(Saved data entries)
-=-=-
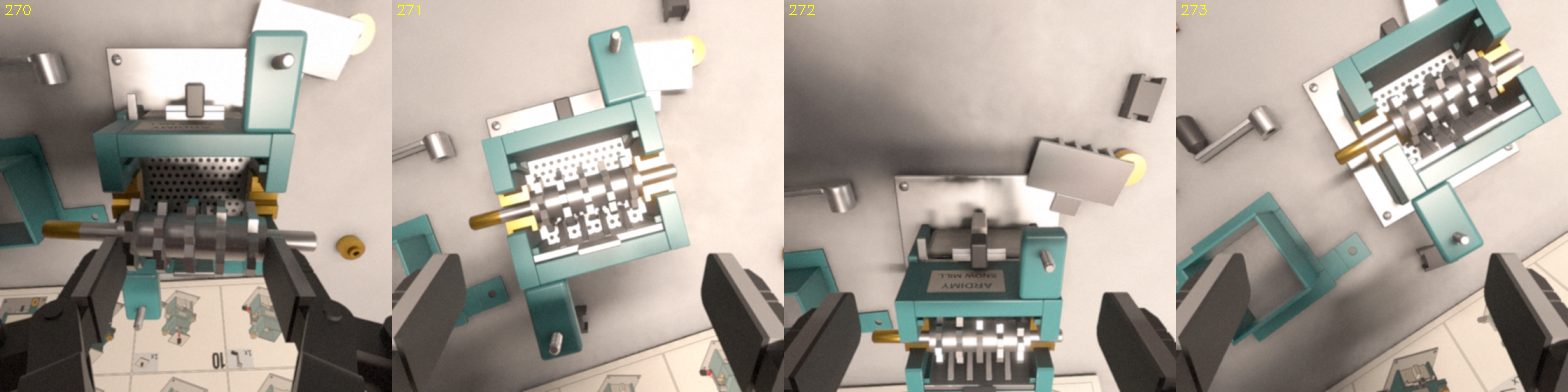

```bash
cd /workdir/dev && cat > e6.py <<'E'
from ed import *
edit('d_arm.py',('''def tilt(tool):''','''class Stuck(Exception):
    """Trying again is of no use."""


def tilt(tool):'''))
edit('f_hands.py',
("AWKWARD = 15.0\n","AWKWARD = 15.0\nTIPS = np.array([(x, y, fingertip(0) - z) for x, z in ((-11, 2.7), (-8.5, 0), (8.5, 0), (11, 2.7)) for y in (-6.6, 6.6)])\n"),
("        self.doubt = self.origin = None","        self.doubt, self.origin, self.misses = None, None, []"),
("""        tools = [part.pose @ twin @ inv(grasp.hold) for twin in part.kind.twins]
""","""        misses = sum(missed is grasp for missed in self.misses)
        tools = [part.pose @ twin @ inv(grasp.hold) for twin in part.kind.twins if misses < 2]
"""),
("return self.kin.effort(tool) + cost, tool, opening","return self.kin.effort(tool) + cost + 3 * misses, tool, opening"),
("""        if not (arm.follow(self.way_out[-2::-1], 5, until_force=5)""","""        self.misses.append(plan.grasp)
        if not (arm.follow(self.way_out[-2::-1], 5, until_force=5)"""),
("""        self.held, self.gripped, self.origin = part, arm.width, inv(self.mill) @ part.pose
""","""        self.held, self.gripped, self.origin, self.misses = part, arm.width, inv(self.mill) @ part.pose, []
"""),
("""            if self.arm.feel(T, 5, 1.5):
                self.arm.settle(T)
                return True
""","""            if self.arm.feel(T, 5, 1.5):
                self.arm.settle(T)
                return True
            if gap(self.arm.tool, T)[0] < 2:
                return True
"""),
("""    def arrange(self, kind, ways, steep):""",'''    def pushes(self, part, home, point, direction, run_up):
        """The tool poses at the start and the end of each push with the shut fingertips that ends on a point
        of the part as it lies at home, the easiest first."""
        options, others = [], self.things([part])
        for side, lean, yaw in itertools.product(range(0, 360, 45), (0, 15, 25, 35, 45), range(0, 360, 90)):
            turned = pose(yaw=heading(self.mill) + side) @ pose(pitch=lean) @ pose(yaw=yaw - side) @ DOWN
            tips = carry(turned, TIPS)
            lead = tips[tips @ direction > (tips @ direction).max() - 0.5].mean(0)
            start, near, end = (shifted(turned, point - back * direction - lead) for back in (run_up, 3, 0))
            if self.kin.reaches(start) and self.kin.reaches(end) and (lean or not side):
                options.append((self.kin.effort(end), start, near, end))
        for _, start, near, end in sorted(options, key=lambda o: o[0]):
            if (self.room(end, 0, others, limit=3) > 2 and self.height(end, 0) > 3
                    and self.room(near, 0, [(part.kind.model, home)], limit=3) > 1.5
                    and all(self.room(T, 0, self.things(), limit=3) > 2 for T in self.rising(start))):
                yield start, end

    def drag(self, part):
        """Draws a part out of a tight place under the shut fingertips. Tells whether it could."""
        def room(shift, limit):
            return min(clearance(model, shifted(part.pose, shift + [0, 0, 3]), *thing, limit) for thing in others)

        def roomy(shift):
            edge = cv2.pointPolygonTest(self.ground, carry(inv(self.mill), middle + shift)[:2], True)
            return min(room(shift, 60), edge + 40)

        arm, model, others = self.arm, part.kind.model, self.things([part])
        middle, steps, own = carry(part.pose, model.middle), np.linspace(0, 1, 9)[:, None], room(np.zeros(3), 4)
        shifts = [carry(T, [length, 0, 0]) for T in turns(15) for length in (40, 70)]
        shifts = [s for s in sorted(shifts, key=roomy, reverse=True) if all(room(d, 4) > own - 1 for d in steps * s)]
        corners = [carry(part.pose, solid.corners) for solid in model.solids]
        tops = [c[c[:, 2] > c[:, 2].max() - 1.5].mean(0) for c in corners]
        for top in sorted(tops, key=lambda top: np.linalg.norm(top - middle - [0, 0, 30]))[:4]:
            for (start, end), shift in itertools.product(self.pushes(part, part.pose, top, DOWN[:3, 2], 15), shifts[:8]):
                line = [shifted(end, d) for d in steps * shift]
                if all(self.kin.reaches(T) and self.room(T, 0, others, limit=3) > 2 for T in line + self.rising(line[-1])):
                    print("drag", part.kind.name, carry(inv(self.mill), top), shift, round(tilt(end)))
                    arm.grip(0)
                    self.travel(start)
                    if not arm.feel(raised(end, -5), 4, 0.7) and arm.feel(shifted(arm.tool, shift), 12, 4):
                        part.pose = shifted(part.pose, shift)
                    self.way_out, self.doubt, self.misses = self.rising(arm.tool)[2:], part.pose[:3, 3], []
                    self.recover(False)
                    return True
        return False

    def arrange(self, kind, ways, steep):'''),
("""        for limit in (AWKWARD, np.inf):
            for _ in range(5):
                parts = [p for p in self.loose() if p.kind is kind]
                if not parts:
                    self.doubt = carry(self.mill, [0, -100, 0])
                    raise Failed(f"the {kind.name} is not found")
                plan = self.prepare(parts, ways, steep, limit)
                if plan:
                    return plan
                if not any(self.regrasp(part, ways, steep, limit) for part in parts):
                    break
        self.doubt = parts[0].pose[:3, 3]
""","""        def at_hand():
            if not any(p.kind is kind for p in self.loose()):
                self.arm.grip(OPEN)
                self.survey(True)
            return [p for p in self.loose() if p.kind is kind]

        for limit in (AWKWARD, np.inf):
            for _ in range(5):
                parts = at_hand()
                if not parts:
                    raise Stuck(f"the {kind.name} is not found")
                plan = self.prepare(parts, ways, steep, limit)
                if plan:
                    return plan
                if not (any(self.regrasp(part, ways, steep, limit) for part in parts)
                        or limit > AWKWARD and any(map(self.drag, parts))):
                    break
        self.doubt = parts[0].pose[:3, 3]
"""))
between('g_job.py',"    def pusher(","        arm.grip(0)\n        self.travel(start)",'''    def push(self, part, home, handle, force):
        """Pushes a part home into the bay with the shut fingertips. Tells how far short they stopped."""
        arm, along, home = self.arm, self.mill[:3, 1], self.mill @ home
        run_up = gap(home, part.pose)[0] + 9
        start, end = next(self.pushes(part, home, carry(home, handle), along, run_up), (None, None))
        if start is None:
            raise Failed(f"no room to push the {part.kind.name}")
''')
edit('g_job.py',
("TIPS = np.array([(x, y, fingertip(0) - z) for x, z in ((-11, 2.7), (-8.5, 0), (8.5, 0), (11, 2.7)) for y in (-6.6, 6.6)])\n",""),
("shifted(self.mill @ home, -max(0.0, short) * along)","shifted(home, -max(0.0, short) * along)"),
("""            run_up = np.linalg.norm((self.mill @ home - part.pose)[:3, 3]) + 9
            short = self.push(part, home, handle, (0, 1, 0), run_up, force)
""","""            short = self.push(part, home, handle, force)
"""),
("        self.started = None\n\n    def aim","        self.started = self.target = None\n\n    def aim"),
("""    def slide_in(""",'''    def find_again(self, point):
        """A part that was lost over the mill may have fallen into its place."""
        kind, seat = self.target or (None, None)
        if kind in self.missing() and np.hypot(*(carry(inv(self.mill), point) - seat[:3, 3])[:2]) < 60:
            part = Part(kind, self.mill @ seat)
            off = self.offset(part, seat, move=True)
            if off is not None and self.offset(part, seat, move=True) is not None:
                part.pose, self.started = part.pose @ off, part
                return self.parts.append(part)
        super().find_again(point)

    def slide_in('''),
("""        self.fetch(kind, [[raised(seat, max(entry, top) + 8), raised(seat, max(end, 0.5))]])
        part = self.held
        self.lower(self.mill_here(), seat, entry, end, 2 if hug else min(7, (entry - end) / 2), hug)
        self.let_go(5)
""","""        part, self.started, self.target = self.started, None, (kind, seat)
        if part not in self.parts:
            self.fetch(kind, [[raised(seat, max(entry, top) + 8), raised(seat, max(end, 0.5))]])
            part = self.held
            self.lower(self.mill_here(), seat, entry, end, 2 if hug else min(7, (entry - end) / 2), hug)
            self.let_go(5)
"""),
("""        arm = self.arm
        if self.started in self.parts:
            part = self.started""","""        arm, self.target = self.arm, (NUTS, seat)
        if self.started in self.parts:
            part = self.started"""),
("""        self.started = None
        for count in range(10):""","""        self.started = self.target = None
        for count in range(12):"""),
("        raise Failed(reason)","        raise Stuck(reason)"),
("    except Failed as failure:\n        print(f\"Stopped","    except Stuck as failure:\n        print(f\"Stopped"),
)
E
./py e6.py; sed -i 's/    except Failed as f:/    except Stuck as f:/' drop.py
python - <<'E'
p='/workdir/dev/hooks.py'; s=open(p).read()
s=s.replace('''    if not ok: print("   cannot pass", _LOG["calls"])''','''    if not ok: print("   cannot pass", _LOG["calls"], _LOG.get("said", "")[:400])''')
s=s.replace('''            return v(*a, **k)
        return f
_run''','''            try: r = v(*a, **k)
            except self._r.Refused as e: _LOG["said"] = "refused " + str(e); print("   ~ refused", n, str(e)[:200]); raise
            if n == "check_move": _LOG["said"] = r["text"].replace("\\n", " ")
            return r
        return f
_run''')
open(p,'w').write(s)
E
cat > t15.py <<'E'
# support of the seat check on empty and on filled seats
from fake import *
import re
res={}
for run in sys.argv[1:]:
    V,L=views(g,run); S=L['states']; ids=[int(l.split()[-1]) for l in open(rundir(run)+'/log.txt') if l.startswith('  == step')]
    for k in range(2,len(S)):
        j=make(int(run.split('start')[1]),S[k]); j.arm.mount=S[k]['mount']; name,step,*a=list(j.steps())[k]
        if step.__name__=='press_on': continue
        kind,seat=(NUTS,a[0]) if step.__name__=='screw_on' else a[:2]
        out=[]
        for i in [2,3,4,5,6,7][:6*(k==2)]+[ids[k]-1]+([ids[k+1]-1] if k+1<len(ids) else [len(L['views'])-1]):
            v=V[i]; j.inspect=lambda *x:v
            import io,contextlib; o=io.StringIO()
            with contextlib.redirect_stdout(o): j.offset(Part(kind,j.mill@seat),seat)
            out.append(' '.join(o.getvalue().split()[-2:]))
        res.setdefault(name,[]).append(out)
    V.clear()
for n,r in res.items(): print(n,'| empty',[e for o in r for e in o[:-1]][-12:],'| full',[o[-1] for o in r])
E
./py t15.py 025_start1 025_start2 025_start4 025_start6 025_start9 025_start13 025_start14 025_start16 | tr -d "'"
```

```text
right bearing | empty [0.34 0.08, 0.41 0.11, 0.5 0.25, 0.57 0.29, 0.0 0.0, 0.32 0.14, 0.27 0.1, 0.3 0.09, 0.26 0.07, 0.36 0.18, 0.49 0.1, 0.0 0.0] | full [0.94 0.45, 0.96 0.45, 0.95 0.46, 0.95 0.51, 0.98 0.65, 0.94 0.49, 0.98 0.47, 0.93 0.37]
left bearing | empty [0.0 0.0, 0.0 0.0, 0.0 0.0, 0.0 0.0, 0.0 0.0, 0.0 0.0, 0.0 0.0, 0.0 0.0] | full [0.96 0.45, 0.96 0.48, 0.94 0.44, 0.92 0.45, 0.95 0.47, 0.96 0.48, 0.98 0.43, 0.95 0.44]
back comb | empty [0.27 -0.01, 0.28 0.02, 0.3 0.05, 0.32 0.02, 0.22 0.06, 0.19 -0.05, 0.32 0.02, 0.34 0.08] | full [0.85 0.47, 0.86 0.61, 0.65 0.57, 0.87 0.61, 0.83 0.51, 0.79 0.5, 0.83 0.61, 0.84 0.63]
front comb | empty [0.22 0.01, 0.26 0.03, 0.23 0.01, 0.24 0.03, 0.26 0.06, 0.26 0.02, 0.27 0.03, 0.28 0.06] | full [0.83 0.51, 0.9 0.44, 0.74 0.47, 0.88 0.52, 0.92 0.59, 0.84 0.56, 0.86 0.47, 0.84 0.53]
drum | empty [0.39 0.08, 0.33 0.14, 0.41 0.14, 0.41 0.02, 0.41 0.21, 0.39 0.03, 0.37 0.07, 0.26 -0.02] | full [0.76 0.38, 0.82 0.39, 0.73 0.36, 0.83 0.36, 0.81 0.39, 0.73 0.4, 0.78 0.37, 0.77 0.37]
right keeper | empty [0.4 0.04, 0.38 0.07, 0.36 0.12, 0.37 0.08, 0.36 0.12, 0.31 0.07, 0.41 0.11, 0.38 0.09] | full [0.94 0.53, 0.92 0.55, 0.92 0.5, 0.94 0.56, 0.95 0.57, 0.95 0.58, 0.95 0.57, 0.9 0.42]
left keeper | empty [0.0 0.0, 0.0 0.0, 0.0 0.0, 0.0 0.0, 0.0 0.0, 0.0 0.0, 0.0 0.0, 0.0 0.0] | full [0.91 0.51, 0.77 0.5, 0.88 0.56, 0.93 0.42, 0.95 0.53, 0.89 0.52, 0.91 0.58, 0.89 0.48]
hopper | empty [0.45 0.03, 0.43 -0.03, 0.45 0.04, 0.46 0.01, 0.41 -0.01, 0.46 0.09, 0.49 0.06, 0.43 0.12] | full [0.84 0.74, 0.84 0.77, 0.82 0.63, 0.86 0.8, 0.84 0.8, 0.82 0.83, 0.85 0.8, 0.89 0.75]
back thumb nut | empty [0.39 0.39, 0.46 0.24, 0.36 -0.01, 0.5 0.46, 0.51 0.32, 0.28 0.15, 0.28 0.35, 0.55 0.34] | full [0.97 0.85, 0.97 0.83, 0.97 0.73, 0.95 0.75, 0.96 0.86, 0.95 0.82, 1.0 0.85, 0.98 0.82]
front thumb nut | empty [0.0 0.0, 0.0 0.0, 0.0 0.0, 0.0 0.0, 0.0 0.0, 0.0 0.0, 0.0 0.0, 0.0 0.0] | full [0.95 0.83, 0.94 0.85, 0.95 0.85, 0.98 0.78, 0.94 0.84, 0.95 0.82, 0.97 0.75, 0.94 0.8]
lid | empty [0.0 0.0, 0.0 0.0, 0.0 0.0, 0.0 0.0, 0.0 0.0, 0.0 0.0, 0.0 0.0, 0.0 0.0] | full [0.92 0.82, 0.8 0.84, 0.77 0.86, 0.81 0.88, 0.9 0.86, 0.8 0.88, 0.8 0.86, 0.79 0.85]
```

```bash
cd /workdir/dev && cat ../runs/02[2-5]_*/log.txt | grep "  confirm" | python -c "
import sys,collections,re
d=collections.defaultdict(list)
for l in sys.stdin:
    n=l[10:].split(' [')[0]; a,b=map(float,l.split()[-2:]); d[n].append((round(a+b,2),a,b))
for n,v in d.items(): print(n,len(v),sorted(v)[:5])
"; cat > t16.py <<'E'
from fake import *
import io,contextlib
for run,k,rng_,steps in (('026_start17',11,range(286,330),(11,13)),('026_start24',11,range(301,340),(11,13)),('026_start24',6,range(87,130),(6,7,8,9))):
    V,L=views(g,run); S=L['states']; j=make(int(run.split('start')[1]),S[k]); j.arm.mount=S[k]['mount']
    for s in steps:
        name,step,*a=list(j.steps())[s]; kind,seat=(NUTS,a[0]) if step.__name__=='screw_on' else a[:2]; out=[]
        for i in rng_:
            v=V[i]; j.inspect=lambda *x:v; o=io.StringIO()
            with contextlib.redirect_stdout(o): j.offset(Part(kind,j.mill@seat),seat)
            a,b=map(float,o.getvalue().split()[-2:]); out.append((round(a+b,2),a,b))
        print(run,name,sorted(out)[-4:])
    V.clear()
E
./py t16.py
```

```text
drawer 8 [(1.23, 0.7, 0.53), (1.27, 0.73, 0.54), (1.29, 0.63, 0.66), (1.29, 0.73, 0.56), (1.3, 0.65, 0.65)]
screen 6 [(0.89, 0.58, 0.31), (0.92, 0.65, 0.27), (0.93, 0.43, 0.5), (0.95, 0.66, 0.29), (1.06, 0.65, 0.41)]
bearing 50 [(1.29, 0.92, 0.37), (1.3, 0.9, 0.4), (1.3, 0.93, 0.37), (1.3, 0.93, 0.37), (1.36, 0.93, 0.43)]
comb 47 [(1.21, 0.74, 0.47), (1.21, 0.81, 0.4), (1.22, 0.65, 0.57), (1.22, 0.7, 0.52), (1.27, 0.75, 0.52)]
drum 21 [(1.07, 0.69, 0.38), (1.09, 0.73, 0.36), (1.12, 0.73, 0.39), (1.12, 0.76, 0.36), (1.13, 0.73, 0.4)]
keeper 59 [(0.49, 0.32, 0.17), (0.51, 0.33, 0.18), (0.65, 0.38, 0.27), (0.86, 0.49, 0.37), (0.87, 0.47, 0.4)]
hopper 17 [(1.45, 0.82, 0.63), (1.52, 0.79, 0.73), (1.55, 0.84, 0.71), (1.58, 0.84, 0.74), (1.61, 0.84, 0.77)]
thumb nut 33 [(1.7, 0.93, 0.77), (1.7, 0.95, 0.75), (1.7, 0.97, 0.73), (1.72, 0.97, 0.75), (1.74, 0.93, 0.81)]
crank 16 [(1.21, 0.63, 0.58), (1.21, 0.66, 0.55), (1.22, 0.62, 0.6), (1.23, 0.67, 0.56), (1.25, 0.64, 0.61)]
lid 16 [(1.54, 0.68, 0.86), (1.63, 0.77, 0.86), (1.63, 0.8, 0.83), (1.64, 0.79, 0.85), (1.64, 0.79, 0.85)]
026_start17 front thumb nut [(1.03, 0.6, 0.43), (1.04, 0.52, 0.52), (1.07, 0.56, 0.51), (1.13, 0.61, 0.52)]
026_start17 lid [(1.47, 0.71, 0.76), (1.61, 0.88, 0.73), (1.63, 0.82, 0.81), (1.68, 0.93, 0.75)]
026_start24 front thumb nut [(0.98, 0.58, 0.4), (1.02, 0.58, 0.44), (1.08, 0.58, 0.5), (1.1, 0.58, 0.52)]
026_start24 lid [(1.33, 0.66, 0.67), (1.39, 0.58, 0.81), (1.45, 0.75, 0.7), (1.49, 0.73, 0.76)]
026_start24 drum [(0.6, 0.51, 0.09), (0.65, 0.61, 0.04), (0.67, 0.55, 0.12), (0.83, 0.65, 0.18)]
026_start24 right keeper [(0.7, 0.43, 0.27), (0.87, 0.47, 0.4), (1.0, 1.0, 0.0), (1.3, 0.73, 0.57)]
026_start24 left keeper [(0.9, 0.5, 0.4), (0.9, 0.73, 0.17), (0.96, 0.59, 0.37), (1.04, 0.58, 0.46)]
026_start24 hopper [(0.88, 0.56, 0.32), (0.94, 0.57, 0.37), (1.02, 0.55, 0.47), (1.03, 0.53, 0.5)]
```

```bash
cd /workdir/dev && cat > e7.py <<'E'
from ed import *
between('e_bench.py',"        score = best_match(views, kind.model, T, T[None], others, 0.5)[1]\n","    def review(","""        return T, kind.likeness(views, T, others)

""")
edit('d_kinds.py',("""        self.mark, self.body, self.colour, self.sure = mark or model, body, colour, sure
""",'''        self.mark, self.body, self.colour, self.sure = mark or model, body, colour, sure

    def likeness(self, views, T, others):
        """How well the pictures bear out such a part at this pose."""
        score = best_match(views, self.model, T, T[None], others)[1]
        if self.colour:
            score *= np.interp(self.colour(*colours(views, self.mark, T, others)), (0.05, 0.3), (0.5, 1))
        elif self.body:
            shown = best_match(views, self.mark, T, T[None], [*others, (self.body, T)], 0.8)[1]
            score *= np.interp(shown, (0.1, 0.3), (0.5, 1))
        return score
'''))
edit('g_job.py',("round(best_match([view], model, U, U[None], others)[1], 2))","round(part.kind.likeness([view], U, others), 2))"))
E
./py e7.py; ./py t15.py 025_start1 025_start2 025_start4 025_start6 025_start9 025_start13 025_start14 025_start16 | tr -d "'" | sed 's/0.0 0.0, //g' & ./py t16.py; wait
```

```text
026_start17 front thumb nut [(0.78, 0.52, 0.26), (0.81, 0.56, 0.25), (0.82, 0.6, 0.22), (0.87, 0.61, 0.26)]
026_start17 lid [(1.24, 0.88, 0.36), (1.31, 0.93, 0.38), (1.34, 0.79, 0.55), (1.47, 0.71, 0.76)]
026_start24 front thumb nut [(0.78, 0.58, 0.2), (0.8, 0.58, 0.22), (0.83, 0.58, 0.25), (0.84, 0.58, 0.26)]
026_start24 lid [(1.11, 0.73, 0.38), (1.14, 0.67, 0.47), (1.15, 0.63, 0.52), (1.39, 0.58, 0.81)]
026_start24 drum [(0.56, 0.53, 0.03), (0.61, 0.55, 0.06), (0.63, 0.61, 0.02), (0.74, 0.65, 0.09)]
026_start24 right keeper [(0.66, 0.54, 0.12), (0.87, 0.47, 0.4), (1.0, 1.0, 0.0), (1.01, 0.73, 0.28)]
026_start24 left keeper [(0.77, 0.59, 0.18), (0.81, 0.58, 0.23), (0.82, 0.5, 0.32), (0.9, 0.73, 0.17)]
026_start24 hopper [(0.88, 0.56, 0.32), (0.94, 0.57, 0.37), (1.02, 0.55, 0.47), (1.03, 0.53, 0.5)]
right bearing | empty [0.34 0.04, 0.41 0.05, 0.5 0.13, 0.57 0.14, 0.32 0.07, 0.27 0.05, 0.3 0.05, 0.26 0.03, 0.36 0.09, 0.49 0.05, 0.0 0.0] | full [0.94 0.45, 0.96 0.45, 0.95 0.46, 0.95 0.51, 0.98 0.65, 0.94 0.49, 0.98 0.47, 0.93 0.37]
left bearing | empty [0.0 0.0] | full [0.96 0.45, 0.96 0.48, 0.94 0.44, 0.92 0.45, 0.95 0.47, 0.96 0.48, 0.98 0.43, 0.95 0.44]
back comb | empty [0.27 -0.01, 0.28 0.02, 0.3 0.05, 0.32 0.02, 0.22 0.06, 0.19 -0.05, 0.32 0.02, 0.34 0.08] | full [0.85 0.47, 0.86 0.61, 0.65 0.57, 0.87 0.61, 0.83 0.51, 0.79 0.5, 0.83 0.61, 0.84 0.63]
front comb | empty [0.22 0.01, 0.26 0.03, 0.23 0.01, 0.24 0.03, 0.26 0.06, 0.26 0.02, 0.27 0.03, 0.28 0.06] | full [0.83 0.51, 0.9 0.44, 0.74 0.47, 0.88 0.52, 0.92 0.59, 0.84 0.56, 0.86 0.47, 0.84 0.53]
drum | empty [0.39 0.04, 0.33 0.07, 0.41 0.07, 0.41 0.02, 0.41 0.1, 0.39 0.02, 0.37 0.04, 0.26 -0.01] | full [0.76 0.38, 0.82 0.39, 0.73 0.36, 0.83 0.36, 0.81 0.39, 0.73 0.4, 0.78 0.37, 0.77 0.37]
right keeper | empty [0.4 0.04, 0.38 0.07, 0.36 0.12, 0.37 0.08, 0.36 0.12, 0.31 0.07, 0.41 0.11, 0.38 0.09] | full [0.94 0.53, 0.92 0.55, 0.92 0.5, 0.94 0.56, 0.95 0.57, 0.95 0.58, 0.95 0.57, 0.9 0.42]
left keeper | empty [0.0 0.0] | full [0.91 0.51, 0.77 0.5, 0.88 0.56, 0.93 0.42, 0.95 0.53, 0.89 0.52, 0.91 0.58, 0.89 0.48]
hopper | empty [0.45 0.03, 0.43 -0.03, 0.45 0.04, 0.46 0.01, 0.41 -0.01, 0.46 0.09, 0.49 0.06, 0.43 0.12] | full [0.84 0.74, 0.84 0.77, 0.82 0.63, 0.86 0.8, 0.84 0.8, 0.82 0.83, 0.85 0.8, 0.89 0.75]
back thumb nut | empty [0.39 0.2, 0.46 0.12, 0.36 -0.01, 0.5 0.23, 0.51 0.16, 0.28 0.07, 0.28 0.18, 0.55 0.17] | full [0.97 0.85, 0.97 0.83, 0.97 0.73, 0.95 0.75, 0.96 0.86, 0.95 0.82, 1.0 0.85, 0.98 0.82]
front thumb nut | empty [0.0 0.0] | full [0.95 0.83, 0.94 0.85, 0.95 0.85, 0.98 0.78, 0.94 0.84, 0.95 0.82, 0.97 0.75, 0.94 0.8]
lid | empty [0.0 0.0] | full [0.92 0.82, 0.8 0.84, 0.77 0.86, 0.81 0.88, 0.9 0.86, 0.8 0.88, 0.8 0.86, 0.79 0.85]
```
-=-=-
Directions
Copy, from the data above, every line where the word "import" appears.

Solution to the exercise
from ed import *
from fake import *
import re
            import io,contextlib; o=io.StringIO()
import sys,collections,re
from fake import *
import io,contextlib
from ed import *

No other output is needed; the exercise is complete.